В этот момент и появился противник. Его голос донесся из темноты, он призывал прекратить бессмысленное противоборство. Он представился как Халиль.
А потом еще звонил твой коммуникатор, и чей-то голос рассказал о Тейе.
…Кто-то хлестал его по щекам, но удары не могли помочь – тьма еще не поставила точку в своей миссии. Сериал еще не закончен, еще оставалось несколько эпизодов. Если их пропустить, сюжет может показаться незавершенным.
…Он стоял над телом отца. Кулаки сжимались, словно он пытался раздавить собственные ладони, ногти впились в кожу, но он ничего не чувствовал. По щекам текли слезы. Он не хотел, не желал проявлять слабость, но слезы не спрашивали разрешения и текли рекой.
Отец был еще жив. Его сердце билось ровно, хотя пульс и частил, грудная клетка мерно поднималась и опускалась. Витальные функции не нарушены, подкорка не участвует в сетевом подключении ломщика к сети с помощью «поплавка». Правда, с корой, вероятно, большие проблемы. Нет ее, считай, одна подкорка и осталась. Да и легкая передозировка «синдина» имеется, все признаки налицо.

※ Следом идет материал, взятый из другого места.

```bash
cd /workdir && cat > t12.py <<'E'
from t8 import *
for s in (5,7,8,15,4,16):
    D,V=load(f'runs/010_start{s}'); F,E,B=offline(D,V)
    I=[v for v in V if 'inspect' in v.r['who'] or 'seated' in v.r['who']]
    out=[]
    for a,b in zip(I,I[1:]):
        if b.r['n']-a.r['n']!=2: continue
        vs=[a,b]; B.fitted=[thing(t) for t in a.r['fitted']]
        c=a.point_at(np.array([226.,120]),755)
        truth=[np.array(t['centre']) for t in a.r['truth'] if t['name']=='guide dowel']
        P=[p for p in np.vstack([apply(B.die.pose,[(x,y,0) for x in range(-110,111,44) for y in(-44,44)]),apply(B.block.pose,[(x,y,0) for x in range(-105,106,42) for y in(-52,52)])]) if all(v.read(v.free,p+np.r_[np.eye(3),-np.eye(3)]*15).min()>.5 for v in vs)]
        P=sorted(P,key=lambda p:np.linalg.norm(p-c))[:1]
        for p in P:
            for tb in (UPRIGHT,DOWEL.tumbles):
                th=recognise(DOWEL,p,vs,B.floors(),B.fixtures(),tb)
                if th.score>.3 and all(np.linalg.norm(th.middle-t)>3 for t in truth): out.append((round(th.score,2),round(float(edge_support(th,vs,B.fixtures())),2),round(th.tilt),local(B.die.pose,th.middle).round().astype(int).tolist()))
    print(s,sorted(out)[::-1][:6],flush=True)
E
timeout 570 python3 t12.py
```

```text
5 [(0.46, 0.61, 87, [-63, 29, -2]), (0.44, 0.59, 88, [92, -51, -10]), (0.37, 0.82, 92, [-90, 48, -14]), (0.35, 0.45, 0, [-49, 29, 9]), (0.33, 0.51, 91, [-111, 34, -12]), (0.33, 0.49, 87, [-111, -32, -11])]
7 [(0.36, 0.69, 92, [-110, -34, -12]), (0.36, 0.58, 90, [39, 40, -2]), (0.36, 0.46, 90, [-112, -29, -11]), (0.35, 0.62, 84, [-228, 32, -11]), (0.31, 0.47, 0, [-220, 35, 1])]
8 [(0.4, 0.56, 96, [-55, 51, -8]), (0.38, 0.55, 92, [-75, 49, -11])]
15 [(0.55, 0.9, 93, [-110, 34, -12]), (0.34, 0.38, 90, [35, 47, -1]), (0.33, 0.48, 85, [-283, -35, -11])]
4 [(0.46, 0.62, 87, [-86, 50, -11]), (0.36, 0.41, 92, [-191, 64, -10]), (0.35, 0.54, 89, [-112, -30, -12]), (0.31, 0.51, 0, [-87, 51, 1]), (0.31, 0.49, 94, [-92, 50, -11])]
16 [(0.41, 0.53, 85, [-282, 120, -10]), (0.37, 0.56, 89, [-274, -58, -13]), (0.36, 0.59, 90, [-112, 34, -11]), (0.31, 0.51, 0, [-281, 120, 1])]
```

Отец доказал то, что хотел. Он был нейкистом, читал эту ересь – «Числа праведности», и постоянно цитировал её. Он хотел доказать, что Цифра может всё. И что всё дозволено людям Цифры.
Факты раскрылись всего несколько часов назад: массовые смерти потребителей биодобавки, разработанной им, сыном этого цифрового негодяя, не были причиной ошибки биохимиков. Его ошибки. Был взлом, программу пищевого фабрикатора, защищенного, согласно приказу султана, чуть ли не лучше, чем сеть военного ведомства, изменили, и в лотках готовой продукции появилась отрава. Много порций отравы.
Отец доказал, теперь он тоже верил, что ломщик сильнее биохимика.
Он так и не узнал, куда полез отец на этот раз, кто оказался сильнее и вырвал сознание из черепа ломщика. Но он поклялся разыскать отлетевший в Сеть разум отца и наказать виновного.
Отец учил его искусству Цифры, не всегда согласовывая свои намерения с его желаниями. Но эти уроки все-таки пошли впрок, поэтому обучение не было слишком долгим. Уже через три года он приступил к выполнению задуманного, поступив на работу в Министерство информационной безопасности Баварского султаната.
Слои разлетались шелухой, исчезая во тьме. Уже почти ничего не осталось, еще немного, и покажется сердцевина. То, с чего всё началось. Но сердцевина может оказаться едкой, она вышибает слезу своим ароматом и разъедает язык того, кто осмелился попробовать…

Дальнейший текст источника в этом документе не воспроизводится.